公演は11月2日(月)~11月26日(木)に東京・新橋演舞場にて上演。チケットは10月4日(日)10:00より一般発売開始。

<あらすじ>
明治38年(1905年)日露戦争の後、日本がようやく近代的な資本主義国の姿を整え、同時にその動向が世界の国々と断ちがたく結び合い、影響し始めた時代。戦災孤児の境涯にあった布引けいが、不思議な縁から拾われて堤家の人となったのは、そんな頃である。

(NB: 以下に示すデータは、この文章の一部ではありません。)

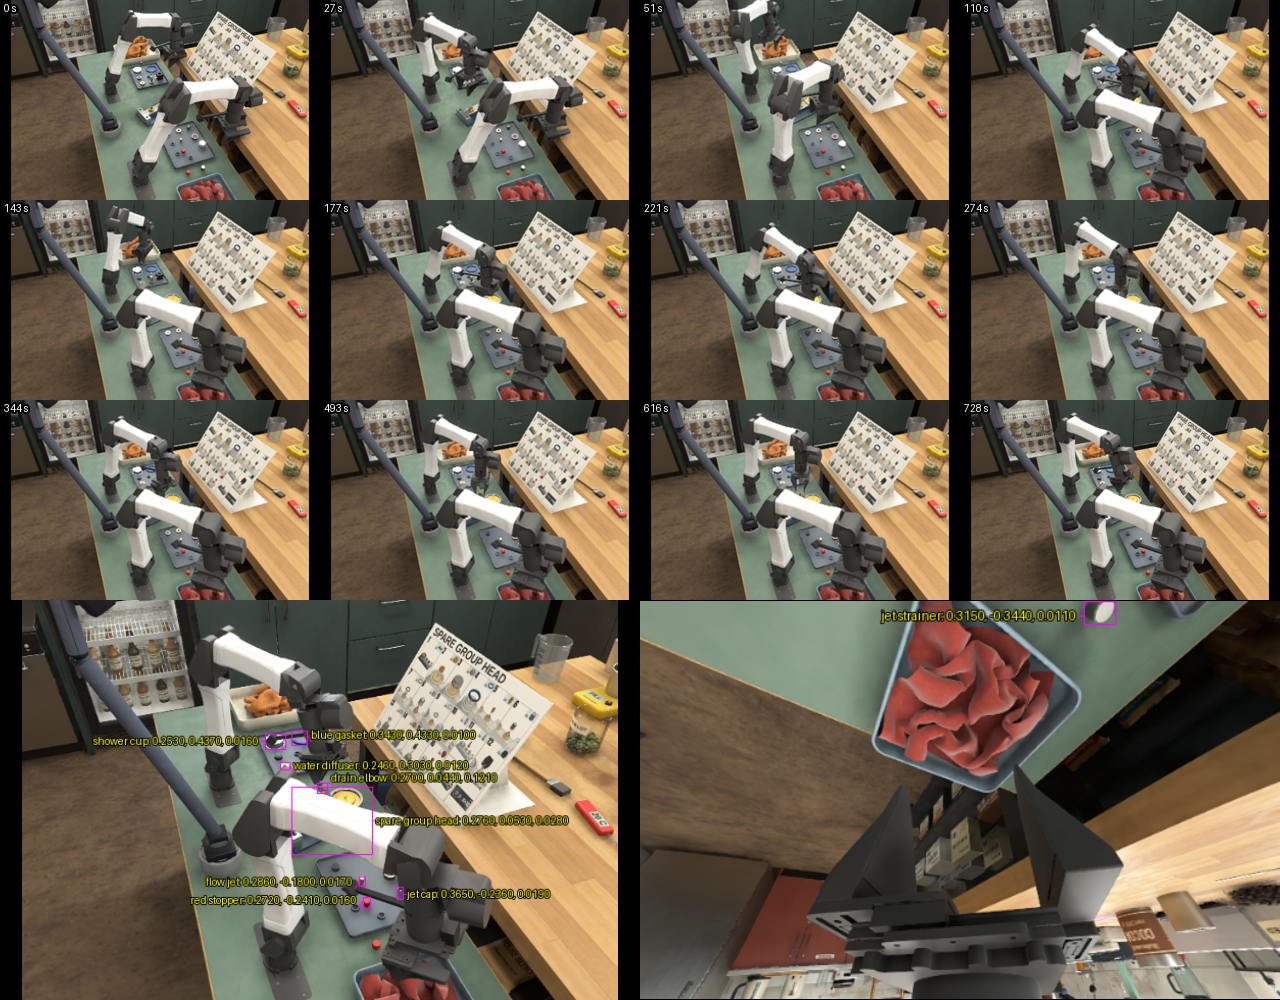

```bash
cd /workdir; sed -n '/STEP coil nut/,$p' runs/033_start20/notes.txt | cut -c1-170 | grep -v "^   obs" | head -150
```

清国との貿易で一家を成した堤家は、その当主はすでに亡く、後を継ぐべき息子たちはまだ若く、妻のしずが義弟・章介に助けられながら、困難な時代の一日一日を処していた。甲斐甲斐しい働きぶりを見せるけいは、しずに大変重宝がられた。同時にけいと同様に闊達な気性の次男・栄二とも気性が合い、お互いにほのかな恋心を抱くようになった。
そのけいの思慕とは裏腹に、しずは跡取りであるべき長男・伸太郎の気弱な性格を気がかりに思い、気丈なけいを嫁に迎えて、堤家を支えてもらうことを望んだ。しずの恩義に抗しきれなかったけいは、伸太郎の妻となった。
けいは正真正銘堤家の人となり、しずに代わって家の柱となっていく。担い切れぬほどの重みに耐えながら、けいはその「女の一生」を生きるのである。

時は流れて昭和20年・・・。二つの大戦を経る激動の時代を生きて、今、焼け跡の廃墟に佇むけいの前に、栄二が再び戻ってきた。
過ぎ去った月日の、激しさと華やかさを秘めて、二人はしみじみと語り合うのであった・・・。